Around Renaissance Records in Birmingham, Alabama, the setting is a more walkable, student-adjacent neighborhood near Five Points South, where older buildings, bars, and small shops create a denser, more continuous street life.
Trolley Stop Record Shop in Oklahoma City, OK, sits in a transitional area just north of downtown, where historic structures, empty lots, and incremental reinvestment all sit side by side.
Around Shangri-La Records, in Memphis, Tennessee, you’re in Midtown, where older residential streets meet a lively commercial strip of tattoo shops, bars, restaurants, and music venues that has a layered, slightly gritty energy that feels tied to the city’s musical identity.
And near Record Exchange in the Southampton neighborhood of St. Louis, Missouri, the pattern shifts again: a compact, hyper-local commercial strip along Hampton Avenue, with a mix of long-standing neighborhood businesses and newer arrivals, all embedded within a residential fabric that feels steady, lived-in, and distinctly St. Louis. (The shop is also a modernist architectural marvel, built in 1961 and located in the former Buder Branch of the St. Louis Public Library.)
In Phoenix, Arizona, attempts to wander around places like Stinkweeds and Tracks in Wax proved mostly futile, not for lack of interesting surroundings, but because the distances, the heat, and the sheer hostility of the pedestrian environment make walking really suck. But that’s an urban planning rant for another time.

These walks aren’t curated or exceptional; they’re just a random cross-section of where I’ve ended up over the past year. But they don’t have to be remarkable to matter. In fact, that’s the point. As John R. Stilgoe wrote, “outside lies magic,” pretty much wherever outside is.
Hunting for records never happens in a vacuum; it’s a real-world, physical experience of people and places, an invitation to explore and … wander. And the records themselves, the ones in the used bins anyway, often reflect the social and cultural layers of the surrounding city and its residents. So pick a store. Go there. Walk around. Get lost. Be a flaneur. Deambulate.
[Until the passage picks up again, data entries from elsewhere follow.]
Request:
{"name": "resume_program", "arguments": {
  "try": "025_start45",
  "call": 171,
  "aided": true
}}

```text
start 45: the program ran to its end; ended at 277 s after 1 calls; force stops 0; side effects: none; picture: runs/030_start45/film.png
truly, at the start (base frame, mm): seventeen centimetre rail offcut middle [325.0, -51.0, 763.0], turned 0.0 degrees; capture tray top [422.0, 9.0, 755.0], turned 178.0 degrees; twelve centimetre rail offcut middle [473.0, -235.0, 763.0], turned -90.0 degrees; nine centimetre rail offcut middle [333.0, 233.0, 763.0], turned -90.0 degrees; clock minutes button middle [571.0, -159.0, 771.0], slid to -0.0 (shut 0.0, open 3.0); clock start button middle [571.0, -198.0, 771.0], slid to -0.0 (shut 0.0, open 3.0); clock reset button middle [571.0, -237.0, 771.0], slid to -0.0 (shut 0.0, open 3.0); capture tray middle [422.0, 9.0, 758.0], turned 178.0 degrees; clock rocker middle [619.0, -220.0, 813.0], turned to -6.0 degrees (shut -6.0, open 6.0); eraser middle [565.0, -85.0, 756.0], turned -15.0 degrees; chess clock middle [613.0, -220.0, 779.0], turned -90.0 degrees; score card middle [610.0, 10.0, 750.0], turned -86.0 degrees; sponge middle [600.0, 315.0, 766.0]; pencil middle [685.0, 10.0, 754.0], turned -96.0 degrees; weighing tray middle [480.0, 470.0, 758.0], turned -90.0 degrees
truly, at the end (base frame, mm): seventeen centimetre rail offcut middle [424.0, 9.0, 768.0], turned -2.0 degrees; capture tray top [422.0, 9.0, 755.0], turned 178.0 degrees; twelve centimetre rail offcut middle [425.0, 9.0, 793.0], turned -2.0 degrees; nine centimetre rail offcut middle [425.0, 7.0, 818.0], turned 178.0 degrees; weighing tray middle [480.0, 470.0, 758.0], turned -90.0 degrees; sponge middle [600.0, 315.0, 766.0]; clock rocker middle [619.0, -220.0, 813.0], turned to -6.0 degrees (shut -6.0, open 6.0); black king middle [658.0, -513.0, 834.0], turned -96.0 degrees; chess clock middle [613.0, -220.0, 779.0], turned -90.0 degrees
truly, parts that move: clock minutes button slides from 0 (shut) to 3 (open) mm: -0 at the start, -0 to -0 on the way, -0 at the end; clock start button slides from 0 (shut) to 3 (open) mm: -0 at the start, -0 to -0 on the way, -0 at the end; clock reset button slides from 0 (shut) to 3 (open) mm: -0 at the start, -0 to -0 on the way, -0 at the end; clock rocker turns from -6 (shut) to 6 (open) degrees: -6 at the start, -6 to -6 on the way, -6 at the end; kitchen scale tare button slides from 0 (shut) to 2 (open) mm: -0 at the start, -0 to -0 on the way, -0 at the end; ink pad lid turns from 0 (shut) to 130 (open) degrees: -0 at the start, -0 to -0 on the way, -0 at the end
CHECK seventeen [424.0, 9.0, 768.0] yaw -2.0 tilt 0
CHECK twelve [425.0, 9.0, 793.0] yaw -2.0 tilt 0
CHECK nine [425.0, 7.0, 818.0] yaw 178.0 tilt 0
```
Dérive.
Oh, and ask the record store if it does shipping so you don’t break your back along the way.



This is the best thing yet on the Lung. You're a great writer and I'm grateful to know you.
Great stuff. I'd add that in a complicated/income-all-over-the-place city, the used record stores (and thrift stores) vary in their personality and inventory as much as their neighborhoods do. Records I've scooped from the $2 or $0 bin in the business district's tourist-oriented, Record-Store-Day-observing shop have got me $5 or $15 or (in a memorable instance) $175 of trade value at a shop a few dozen blocks and eight sociocultural zones away. Everybody wins!